Tazarotene: Topical Vitamin A derivative useful in combination with topical corticosteroids, affecting cellular proliferation and differentiation. Helpful in palmar-plantar and nail psoriasis. Side effects: irritation, dryness, and burning.
Salicylic Acid: Keratolytic, used for thick plaque psoriasis. Removes scales, allowing topical corticosteroids to penetrate better. Also effective for treating mild-moderate psoriasis, especially on thick plaques. Side effects: irritation.
Anthralin: Antiproliferative, inhibits DNA synthesis. Can stain skin and clothing. Not first or second choice due to staining and irritation issues. Usually to be used overnight and washed off in morning. Topical dose can last 8-12 weeks.
Coal Tar: Used in shampoos and creams. Epidermal thinning, no fully understood mechanism. Effective for treating mild-moderate psoriasis.

Other Treatments

Phototherapy: UV light use to inactivate immune cells and lessen inflammation/epidermal cell turnover. Effective with varied forms of U.V radiation. 3-times-a-week is recommended.
Systemic Therapy: Methotrexate, cyclosporine, acitretin, apremilast used for moderate-severe psoriasis.
Biologic Agents: Anti-TNF agents, monoclonal antibodies (ustekinumab, secukinumab, ixekizumab, brodalumab, guselkumab, tildrakizumab, risankizumab).

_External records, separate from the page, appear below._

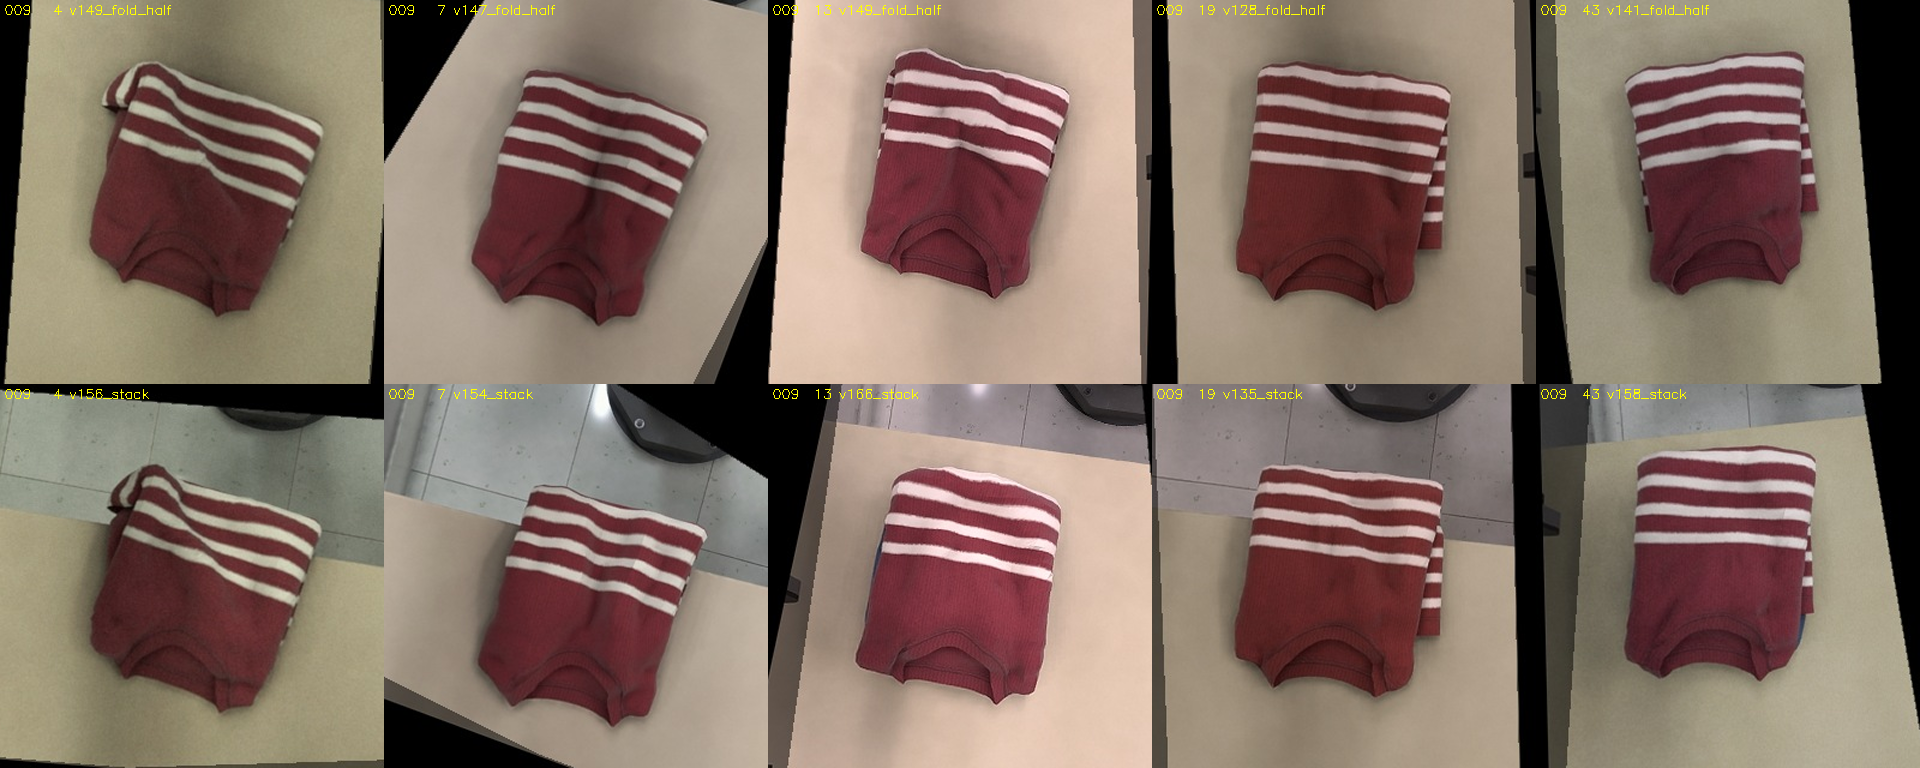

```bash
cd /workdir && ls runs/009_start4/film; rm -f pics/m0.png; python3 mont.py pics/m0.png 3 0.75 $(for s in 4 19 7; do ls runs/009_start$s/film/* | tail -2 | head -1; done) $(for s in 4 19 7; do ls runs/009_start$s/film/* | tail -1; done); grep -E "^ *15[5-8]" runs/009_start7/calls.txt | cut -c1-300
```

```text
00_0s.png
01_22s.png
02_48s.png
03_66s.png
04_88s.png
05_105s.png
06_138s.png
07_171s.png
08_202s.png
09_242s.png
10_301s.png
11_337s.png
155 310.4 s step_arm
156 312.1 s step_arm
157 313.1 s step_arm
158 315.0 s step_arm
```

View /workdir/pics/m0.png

Used for severe, unresponsive psoriasis.
Combinations: Topical calcipotriene + standard dose methotrexate, Calcipotriene/betamethasone + low dose cyclosporine, Calcipotriene + standard dose acitretin.

New FDA-Approved Products

**Roflumilast:**PDE-4 inhibitor, topical use for mild-severe plaque psoriasis (including intertriginous areas).
Tapinarof: aryl hydrocarbon receptor modulator, topical use for mild-severe plaque psoriasis (including intertriginous areas).

Important Considerations

Side Effects: Common (and serious) side effects are mentioned regarding specific medication classes throughout the document.
Pregnancy Category and other Contraindications: Critical information regarding these factors are listed throughout the document.